COPENHAGEN — European Union leaders and 10 candidate nations agreed Friday on an enlargement aimed at sweeping away the lingering effects of World War II and the Cold War while reinforcing democracy and economic growth in nations behind what was once called the Iron Curtain.
"In 1989, brave and visionary people tore down the Berlin Wall," Danish Prime Minister Anders Fogh Rasmussen, the summit host, said at a final news conference. "Today we have delivered on their hopes.... We have closed one of the bloodiest and darkest chapters in European history. Europe is spreading its wings in freedom, in prosperity and in peace."
Scheduled to join the bloc on May 1, 2004, are Poland, the Czech Republic, Hungary, Slovakia, Slovenia, Lithuania, Latvia, Estonia, Cyprus and Malta. The expansion will boost the EU land area by 23% and its population by 20%, to 450 million. New members' economic output, however, equals just 5% of gross domestic product of the current 15-member group.
The two-day summit also endorsed a target date of 2007 for Romania and Bulgaria to join the union and agreed that Turkey could begin accession negotiations "without further delay" if it meets democratic and human rights criteria in a December 2004 review. Turkey had hoped for such talks to begin next year.

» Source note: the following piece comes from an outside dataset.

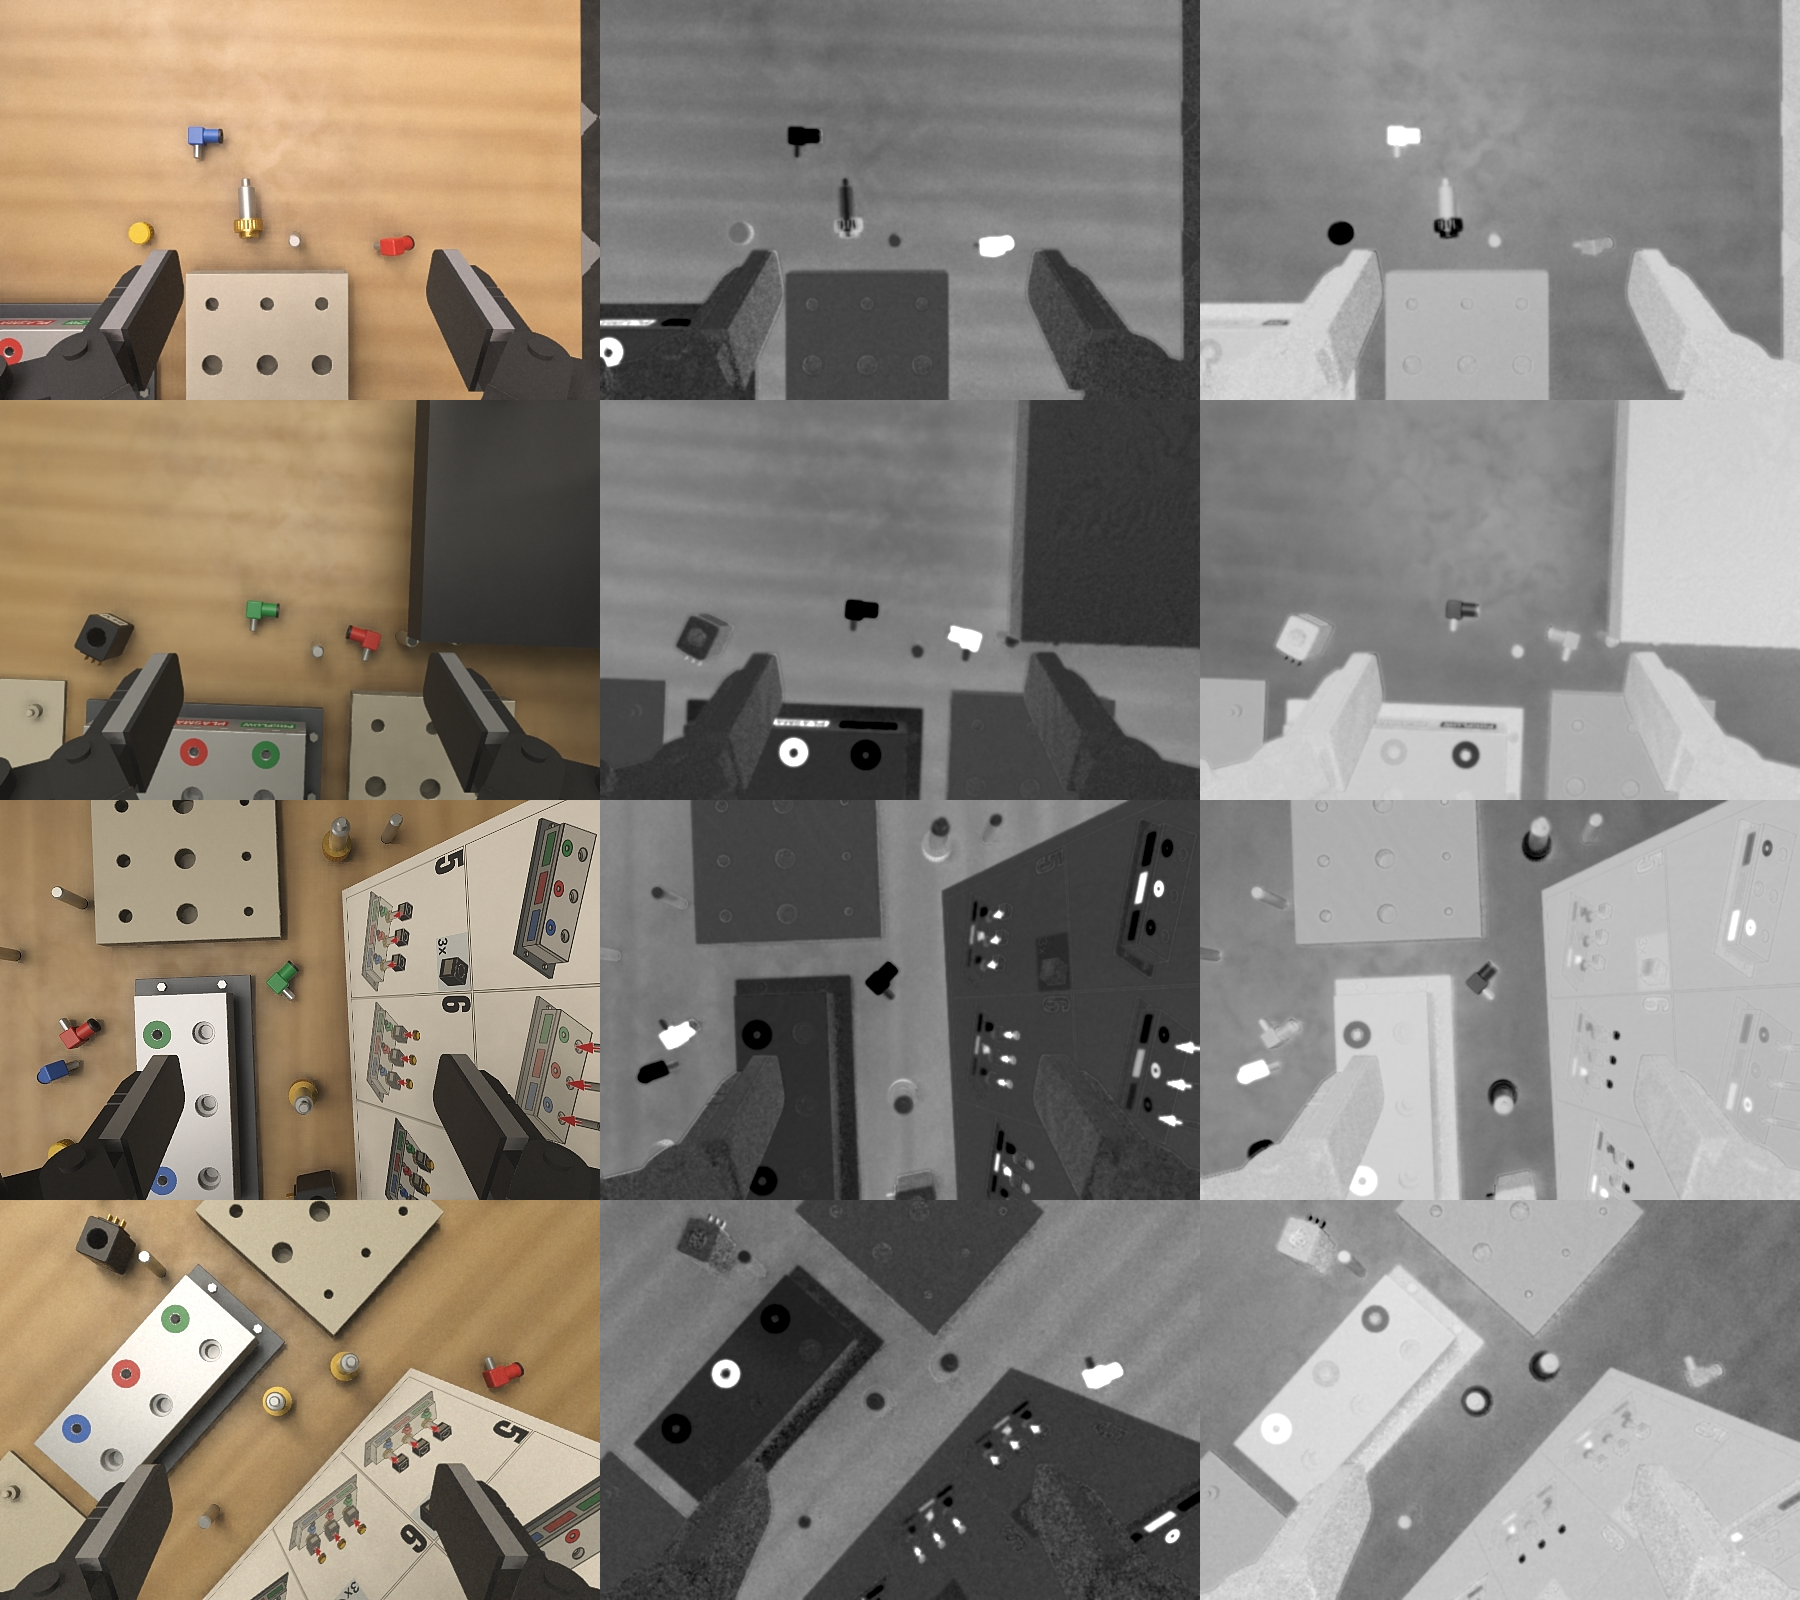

"This is a summit that redefines Europe," British Prime Minister Tony Blair said as the meeting's success became clear. "This is an extraordinary moment for Europe's history."
Blair acknowledged that a toughly negotiated $41-billion package of support aimed at helping new members catch up with the richer countries of Western Europe will hit the EU budget hard. "People worry, if you're bringing poorer countries into the European Union, doesn't that impose a huge burden?" he noted.
But previous expansions have shown that new members quickly bring "prosperity not just to their own people but to every part of the European Union," Blair said. "Yes, there is a short-term cost. But the long-term benefits ... in terms of trade, prosperity and living standards, as well as security, far outweigh any of the short-term costs."
Coordinated discussions were also held here and at North Atlantic Treaty Organization headquarters in Brussels on Friday on EU plans to mount peacekeeping operations using NATO assets such as heavy transport planes, command and control facilities and satellite intelligence gathering. At the NATO meeting, in action seen as part of a bid to cultivate favor with the European Union, Turkey lifted its long-standing veto of those plans.
That means the EU will now be "able to conduct operations where NATO does not want to get engaged," Blair told reporters here. The agreement sets the stage for EU forces to possibly take over peacekeeping operations in Bosnia-Herzegovina.
There was general satisfaction but no mood of great celebration in the candidate countries, eight of which were formerly under communist rule. Market-oriented reforms have imposed burdens such as unemployment and inflation, and people know that more tough changes lie ahead.
Joining the European Union "changes entirely our geopolitical situation," but "unfortunately there is a deficit of joyfulness among Poles," said Piotr Nowina Konopka, a prominent former dissident who is now dean of the College of Europe's Natolin campus in Warsaw. "We are unable to feel happy surrounded by everyday problems."
Hopes that a United Nations-brokered deal between Greek and Turkish Cypriots on reuniting the island could be reached during the two-day summit were not realized, and EU leaders concluded negotiations on entry terms with the island's internationally recognized Greek Cypriot government. Turkish Cypriots can join if they agree to a reunification plan.
The island has been divided since 1974, when Turkey invaded in response to a Greek Cypriot coup backed by the military junta then ruling Greece. Turkish Cypriots make up about 18% of Cyprus' 750,000 population and control about one-third of the island.
Turkish Prime Minister Abdullah Gul, in comments to domestic media, blamed "prejudice against us" for the failure to win an earlier date for launching EU accession negotiations. But he took a more upbeat line later Friday, declaring at a news conference that "we will continue our reform process for our own people. We are not doing this for others.... We continue to want to be members of the EU."
Turkey will "prove if it joins the EU that a Muslim country can be democratic and comfortable with the modern world," Gul said.
"Turkey would have liked an earlier date, but for 40 years Turkey has been wanting a firm date, and this is a firm date," Blair said. Turkey has sought to join the European Union since the early 1960s, but the bloc has cited concerns about the country's human rights record and economy in refusing until now to give it serious consideration.